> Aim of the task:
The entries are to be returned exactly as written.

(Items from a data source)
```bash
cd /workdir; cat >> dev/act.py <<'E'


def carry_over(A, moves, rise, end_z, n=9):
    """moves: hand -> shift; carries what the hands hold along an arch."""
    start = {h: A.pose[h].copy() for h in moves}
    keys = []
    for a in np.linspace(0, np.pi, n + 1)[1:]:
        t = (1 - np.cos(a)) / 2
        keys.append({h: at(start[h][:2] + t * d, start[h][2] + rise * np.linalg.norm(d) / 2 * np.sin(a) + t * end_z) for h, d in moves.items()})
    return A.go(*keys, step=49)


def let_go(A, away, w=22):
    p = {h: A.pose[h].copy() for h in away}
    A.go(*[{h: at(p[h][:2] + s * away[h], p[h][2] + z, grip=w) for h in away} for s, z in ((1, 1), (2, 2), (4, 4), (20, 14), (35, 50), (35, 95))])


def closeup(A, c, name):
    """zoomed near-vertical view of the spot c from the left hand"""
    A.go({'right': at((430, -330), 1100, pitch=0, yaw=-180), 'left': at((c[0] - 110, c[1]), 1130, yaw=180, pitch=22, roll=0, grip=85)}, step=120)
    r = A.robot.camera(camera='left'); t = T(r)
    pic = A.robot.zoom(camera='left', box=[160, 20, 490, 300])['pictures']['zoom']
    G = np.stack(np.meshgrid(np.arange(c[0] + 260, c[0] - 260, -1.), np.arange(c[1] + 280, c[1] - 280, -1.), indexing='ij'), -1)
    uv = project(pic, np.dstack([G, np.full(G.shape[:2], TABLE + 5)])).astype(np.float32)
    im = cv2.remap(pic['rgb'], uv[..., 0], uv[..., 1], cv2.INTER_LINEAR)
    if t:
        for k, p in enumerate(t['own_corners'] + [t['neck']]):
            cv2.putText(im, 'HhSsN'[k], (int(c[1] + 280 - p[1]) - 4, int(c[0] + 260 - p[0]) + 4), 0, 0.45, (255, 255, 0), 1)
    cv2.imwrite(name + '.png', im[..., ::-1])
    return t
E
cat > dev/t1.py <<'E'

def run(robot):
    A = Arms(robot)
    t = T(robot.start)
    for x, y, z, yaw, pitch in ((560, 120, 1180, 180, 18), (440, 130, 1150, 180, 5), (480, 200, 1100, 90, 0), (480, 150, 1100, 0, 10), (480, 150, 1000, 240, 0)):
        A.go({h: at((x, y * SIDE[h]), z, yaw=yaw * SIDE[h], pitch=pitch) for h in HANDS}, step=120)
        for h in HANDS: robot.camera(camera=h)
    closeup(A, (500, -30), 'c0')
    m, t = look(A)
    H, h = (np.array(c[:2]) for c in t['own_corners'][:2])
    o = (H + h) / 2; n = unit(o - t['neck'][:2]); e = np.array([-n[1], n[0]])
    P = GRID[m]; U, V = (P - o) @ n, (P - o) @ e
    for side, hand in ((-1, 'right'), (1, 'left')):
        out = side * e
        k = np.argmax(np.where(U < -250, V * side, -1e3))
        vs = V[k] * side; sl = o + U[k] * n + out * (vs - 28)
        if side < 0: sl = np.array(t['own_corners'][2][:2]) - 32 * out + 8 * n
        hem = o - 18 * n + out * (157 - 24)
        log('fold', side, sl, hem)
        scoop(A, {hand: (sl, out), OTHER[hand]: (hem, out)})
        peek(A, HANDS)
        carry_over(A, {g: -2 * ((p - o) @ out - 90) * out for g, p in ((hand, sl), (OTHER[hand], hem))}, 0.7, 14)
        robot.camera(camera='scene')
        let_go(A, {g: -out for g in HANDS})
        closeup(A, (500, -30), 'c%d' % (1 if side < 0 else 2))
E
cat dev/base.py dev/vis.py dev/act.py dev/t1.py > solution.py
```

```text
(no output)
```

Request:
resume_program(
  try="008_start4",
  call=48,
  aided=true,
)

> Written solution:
```bash
cd /workdir; cat >> dev/act.py <<'E'


def carry_over(A, moves, rise, end_z, n=9):
    """moves: hand -> shift; carries what the hands hold along an arch."""
    start = {h: A.pose[h].copy() for h in moves}
    keys = []
    for a in np.linspace(0, np.pi, n + 1)[1:]:
        t = (1 - np.cos(a)) / 2
        keys.append({h: at(start[h][:2] + t * d, start[h][2] + rise * np.linalg.norm(d) / 2 * np.sin(a) + t * end_z) for h, d in moves.items()})
    return A.go(*keys, step=49)


def let_go(A, away, w=22):
    p = {h: A.pose[h].copy() for h in away}
    A.go(*[{h: at(p[h][:2] + s * away[h], p[h][2] + z, grip=w) for h in away} for s, z in ((1, 1), (2, 2), (4, 4), (20, 14), (35, 50), (35, 95))])


def closeup(A, c, name):
    """zoomed near-vertical view of the spot c from the left hand"""
    A.go({'right': at((430, -330), 1100, pitch=0, yaw=-180), 'left': at((c[0] - 110, c[1]), 1130, yaw=180, pitch=22, roll=0, grip=85)}, step=120)
    r = A.robot.camera(camera='left'); t = T(r)
    pic = A.robot.zoom(camera='left', box=[160, 20, 490, 300])['pictures']['zoom']
    G = np.stack(np.meshgrid(np.arange(c[0] + 260, c[0] - 260, -1.), np.arange(c[1] + 280, c[1] - 280, -1.), indexing='ij'), -1)
    uv = project(pic, np.dstack([G, np.full(G.shape[:2], TABLE + 5)])).astype(np.float32)
    im = cv2.remap(pic['rgb'], uv[..., 0], uv[..., 1], cv2.INTER_LINEAR)
    if t:
        for k, p in enumerate(t['own_corners'] + [t['neck']]):
            cv2.putText(im, 'HhSsN'[k], (int(c[1] + 280 - p[1]) - 4, int(c[0] + 260 - p[0]) + 4), 0, 0.45, (255, 255, 0), 1)
    cv2.imwrite(name + '.png', im[..., ::-1])
    return t
E
cat > dev/t1.py <<'E'

def run(robot):
    A = Arms(robot)
    t = T(robot.start)
    for x, y, z, yaw, pitch in ((560, 120, 1180, 180, 18), (440, 130, 1150, 180, 5), (480, 200, 1100, 90, 0), (480, 150, 1100, 0, 10), (480, 150, 1000, 240, 0)):
        A.go({h: at((x, y * SIDE[h]), z, yaw=yaw * SIDE[h], pitch=pitch) for h in HANDS}, step=120)
        for h in HANDS: robot.camera(camera=h)
    closeup(A, (500, -30), 'c0')
    m, t = look(A)
    H, h = (np.array(c[:2]) for c in t['own_corners'][:2])
    o = (H + h) / 2; n = unit(o - t['neck'][:2]); e = np.array([-n[1], n[0]])
    P = GRID[m]; U, V = (P - o) @ n, (P - o) @ e
    for side, hand in ((-1, 'right'), (1, 'left')):
        out = side * e
        k = np.argmax(np.where(U < -250, V * side, -1e3))
        vs = V[k] * side; sl = o + U[k] * n + out * (vs - 28)
        if side < 0: sl = np.array(t['own_corners'][2][:2]) - 32 * out + 8 * n
        hem = o - 18 * n + out * (157 - 24)
        log('fold', side, sl, hem)
        scoop(A, {hand: (sl, out), OTHER[hand]: (hem, out)})
        peek(A, HANDS)
        carry_over(A, {g: -2 * ((p - o) @ out - 90) * out for g, p in ((hand, sl), (OTHER[hand], hem))}, 0.7, 14)
        robot.camera(camera='scene')
        let_go(A, {g: -out for g in HANDS})
        closeup(A, (500, -30), 'c%d' % (1 if side < 0 else 2))
E
cat dev/base.py dev/vis.py dev/act.py dev/t1.py > solution.py
```

```text
(no output)
```

Request:
resume_program(
  try="008_start4",
  call=48,
  aided=true,
)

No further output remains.